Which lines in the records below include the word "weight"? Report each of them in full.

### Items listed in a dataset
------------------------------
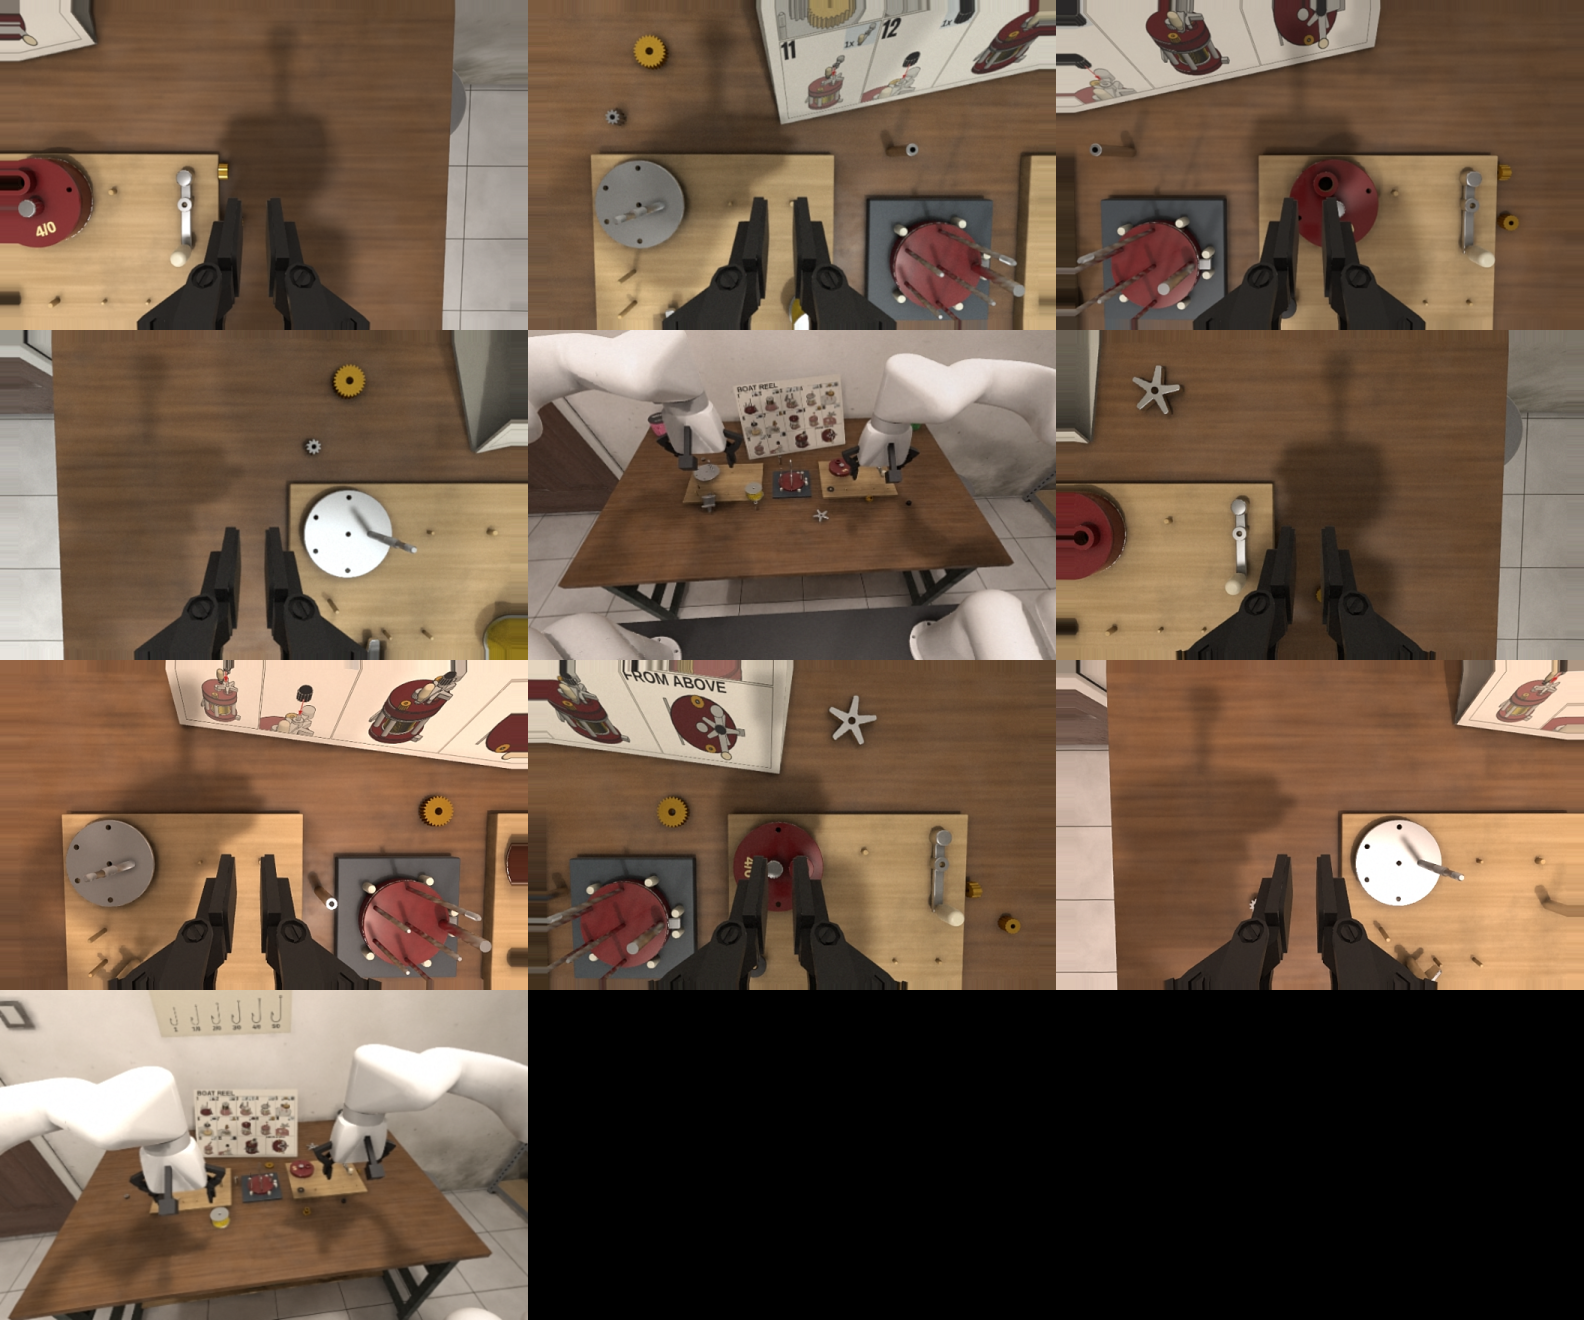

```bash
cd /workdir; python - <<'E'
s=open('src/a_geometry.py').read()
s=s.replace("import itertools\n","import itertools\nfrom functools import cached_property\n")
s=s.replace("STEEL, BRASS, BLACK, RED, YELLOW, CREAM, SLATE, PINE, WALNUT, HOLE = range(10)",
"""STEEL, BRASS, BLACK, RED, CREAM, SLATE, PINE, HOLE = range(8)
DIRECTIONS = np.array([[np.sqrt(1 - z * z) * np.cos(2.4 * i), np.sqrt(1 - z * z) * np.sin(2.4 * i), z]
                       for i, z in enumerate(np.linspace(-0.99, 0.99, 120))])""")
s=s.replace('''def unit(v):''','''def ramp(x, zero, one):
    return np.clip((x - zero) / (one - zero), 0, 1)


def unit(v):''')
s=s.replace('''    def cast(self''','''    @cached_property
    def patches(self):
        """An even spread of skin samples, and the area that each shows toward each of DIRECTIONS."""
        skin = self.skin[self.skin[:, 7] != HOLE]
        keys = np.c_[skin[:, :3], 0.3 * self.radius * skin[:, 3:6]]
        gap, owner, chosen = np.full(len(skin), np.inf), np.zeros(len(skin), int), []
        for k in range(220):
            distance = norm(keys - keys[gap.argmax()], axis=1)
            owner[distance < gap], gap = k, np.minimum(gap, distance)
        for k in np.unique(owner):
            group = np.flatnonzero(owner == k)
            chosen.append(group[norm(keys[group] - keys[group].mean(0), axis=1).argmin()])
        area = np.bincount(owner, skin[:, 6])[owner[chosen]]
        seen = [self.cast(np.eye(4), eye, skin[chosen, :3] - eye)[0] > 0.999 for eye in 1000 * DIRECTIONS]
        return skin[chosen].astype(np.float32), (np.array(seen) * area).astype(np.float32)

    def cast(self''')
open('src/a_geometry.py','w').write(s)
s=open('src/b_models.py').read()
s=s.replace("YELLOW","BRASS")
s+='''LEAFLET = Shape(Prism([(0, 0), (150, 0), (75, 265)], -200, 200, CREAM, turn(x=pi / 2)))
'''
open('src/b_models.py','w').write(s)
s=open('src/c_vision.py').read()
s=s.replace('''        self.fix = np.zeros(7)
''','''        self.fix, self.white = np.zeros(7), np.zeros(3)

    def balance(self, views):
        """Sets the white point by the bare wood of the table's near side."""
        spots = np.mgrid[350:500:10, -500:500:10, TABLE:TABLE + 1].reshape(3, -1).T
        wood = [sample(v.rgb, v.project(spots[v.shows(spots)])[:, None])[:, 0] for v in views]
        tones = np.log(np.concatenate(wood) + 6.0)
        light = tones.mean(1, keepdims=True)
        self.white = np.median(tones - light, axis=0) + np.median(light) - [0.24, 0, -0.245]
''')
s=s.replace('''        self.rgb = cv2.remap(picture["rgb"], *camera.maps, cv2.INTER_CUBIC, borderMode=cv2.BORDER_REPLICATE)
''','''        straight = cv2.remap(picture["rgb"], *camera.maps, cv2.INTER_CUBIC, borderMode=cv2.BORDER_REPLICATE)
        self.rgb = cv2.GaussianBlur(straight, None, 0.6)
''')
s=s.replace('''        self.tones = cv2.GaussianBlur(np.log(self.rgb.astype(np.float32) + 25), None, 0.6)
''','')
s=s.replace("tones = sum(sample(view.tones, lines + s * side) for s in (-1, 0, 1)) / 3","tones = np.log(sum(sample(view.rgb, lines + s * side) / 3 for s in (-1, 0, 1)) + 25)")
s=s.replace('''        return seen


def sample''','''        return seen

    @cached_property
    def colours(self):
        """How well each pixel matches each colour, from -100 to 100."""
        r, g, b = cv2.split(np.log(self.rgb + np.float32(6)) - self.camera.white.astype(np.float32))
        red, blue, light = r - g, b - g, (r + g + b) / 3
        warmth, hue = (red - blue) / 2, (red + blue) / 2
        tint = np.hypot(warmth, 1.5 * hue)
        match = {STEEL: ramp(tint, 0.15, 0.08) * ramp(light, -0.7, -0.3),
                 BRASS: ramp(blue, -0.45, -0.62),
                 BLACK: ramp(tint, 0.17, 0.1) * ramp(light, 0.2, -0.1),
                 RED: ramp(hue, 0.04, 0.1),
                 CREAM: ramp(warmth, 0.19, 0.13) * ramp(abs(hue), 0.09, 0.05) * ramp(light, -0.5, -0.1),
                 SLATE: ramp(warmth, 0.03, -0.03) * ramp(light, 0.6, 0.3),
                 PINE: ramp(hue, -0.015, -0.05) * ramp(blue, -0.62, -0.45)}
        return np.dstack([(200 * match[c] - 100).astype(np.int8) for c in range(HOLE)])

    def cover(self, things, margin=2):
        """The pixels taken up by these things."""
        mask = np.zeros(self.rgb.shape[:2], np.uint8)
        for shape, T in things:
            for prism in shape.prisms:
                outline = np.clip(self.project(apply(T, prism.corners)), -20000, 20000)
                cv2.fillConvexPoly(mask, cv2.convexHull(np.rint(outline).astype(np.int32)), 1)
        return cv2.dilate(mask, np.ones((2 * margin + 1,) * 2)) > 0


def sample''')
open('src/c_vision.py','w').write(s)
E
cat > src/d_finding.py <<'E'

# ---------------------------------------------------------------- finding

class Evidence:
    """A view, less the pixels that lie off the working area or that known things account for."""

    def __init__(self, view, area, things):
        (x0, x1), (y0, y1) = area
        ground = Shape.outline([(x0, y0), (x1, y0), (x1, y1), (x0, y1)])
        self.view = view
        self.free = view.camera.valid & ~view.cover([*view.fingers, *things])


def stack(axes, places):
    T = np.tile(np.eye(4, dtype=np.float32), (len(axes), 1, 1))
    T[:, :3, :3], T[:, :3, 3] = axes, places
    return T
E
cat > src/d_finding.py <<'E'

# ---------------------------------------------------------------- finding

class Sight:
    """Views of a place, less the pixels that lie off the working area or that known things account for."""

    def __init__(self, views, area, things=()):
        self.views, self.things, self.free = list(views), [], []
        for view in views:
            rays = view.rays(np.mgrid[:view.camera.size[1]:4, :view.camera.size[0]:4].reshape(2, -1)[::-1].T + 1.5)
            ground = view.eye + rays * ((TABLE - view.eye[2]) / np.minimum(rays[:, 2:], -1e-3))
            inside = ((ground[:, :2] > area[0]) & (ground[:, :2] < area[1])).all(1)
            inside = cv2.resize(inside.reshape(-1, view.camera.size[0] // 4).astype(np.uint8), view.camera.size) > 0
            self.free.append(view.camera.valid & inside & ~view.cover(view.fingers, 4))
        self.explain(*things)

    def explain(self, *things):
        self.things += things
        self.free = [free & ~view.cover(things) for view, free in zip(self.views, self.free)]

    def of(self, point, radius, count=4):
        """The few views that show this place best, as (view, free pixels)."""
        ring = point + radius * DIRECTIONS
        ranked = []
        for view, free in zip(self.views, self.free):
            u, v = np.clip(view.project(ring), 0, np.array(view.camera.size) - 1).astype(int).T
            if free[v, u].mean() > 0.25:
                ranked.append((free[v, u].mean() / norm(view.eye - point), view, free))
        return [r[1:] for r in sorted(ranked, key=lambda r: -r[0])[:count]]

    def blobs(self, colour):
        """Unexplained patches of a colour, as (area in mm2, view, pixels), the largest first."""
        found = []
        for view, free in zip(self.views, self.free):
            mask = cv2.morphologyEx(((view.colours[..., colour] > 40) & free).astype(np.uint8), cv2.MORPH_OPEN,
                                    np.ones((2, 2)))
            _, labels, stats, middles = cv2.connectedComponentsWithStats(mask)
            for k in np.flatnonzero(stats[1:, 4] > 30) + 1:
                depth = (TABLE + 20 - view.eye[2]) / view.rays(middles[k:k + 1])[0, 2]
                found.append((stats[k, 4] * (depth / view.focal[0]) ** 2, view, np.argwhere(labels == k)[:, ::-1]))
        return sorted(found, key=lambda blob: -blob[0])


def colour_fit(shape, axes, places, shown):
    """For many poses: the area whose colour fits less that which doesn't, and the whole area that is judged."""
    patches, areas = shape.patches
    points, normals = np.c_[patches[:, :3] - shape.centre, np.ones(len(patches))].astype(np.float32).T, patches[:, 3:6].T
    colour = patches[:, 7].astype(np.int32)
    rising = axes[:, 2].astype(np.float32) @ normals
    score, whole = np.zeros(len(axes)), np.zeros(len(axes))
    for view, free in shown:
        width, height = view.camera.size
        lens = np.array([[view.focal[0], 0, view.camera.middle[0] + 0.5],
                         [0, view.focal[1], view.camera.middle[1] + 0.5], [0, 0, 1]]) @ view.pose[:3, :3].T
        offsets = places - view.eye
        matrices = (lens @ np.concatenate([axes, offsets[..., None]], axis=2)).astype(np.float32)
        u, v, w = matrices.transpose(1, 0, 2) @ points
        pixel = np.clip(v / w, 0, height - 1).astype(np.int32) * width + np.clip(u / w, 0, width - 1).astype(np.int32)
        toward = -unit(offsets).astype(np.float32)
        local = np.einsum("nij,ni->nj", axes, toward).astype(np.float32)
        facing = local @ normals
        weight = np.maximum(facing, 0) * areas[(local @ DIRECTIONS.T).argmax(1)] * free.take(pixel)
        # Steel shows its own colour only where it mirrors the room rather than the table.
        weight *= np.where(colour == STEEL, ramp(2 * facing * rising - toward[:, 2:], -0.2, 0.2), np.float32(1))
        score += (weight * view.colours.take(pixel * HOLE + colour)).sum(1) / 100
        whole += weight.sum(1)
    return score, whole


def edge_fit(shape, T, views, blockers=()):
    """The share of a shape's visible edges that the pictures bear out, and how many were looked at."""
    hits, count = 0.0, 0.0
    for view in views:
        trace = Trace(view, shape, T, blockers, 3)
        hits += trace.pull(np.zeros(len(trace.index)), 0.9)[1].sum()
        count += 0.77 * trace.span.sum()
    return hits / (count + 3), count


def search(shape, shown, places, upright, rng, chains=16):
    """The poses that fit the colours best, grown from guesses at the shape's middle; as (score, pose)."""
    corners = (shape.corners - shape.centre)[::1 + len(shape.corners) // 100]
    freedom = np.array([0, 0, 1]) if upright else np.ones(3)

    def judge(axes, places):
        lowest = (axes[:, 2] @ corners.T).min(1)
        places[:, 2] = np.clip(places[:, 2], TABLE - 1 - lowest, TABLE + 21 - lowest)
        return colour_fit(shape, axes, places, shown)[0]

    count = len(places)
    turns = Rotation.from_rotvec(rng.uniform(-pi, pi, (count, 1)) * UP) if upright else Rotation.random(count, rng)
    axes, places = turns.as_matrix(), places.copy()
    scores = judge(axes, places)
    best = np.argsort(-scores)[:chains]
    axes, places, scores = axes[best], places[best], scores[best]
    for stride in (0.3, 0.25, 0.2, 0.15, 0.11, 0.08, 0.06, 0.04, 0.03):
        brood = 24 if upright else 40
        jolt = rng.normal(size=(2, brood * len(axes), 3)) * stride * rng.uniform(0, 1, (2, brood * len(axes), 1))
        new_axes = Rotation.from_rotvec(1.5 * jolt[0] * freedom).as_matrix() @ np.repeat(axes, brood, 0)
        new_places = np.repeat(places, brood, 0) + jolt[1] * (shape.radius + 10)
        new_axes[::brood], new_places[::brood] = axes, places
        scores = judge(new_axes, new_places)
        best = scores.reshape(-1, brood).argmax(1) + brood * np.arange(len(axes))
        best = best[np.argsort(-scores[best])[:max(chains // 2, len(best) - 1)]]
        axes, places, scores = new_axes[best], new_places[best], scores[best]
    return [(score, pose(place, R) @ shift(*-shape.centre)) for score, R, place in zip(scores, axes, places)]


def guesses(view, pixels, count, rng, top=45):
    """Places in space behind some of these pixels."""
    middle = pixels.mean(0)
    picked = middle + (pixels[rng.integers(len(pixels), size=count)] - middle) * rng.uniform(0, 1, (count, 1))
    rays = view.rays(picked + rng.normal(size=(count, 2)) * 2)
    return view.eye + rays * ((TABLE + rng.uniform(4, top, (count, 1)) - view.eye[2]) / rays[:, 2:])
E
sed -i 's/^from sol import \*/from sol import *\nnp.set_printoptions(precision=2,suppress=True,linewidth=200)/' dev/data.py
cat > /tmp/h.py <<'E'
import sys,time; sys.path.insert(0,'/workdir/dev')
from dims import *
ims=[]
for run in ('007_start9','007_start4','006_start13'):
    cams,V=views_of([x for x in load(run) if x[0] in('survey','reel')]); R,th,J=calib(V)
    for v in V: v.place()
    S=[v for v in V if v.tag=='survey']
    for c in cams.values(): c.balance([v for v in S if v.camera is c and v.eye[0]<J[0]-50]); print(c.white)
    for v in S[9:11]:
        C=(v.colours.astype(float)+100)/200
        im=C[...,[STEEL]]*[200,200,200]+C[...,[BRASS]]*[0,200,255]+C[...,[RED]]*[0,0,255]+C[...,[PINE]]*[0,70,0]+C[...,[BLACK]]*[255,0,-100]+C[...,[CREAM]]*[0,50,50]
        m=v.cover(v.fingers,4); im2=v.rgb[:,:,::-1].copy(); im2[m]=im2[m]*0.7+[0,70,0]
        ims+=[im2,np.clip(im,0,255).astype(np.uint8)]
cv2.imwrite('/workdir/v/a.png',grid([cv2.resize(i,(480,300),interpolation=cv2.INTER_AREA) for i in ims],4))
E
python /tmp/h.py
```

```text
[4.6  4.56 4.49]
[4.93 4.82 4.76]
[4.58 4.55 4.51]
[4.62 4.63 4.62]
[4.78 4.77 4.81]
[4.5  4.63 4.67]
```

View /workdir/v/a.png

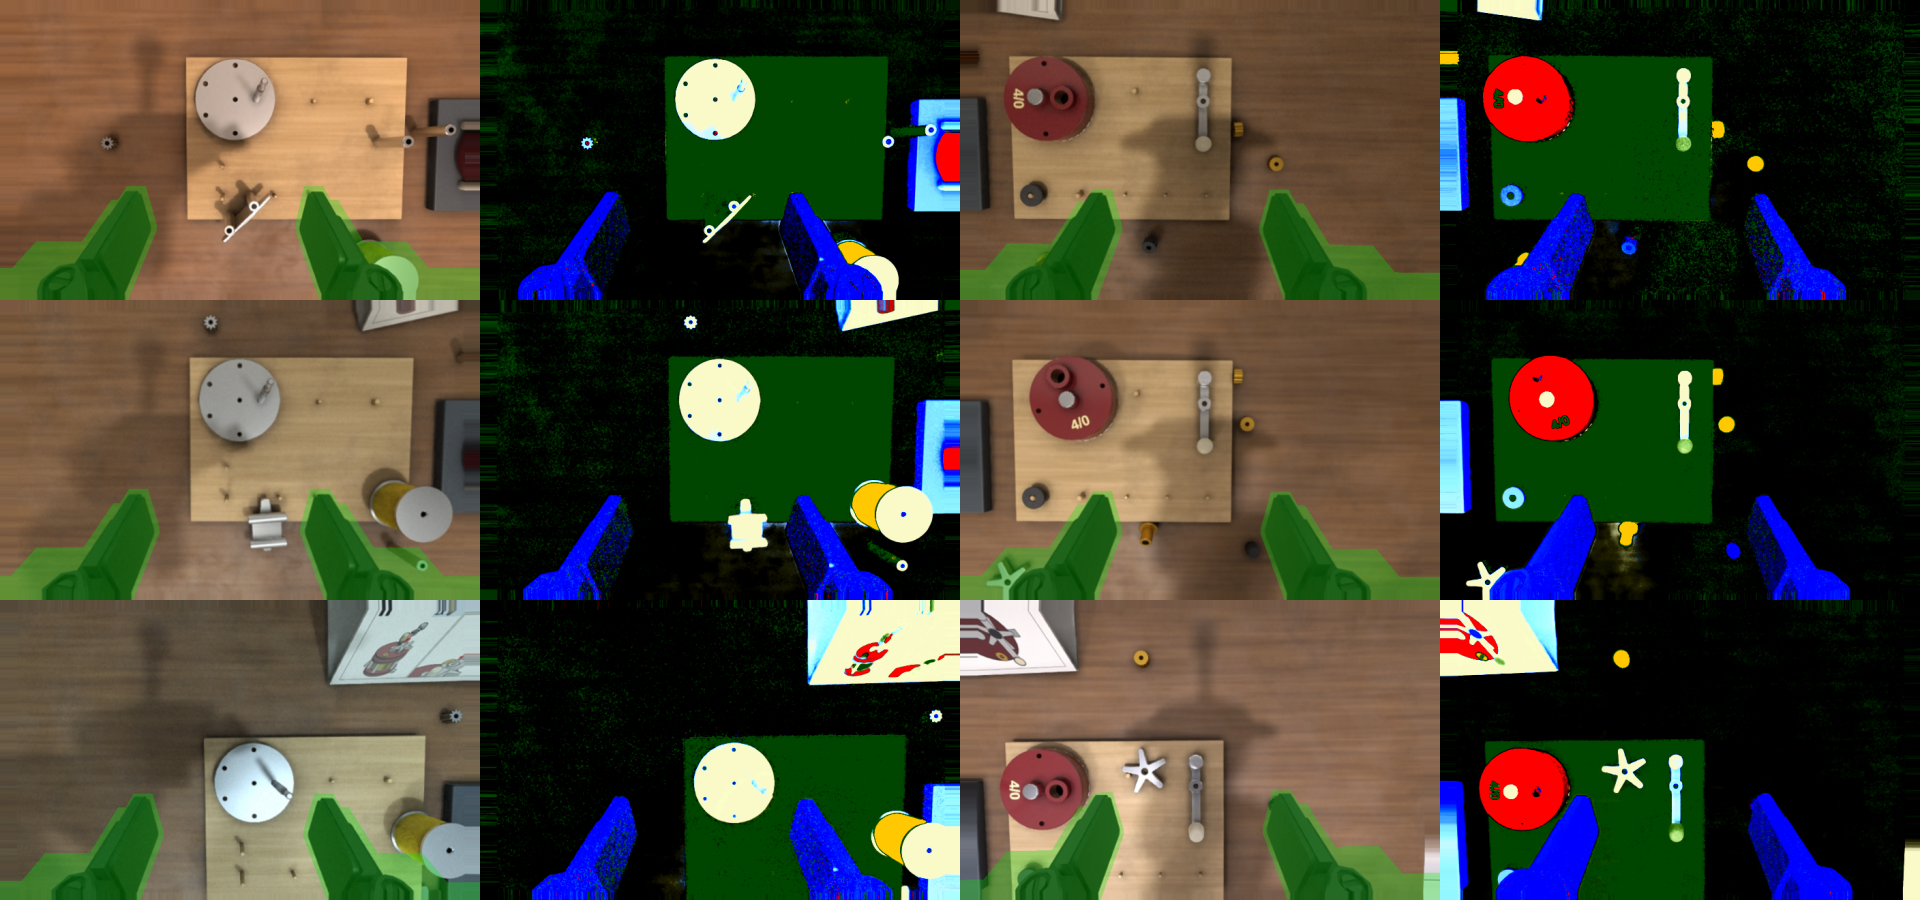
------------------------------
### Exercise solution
        weight = np.maximum(facing, 0) * areas[(local @ DIRECTIONS.T).argmax(1)] * free.take(pixel)
        weight *= np.where(colour == STEEL, ramp(2 * facing * rising - toward[:, 2:], -0.2, 0.2), np.float32(1))
        score += (weight * view.colours.take(pixel * HOLE + colour)).sum(1) / 100
        whole += weight.sum(1)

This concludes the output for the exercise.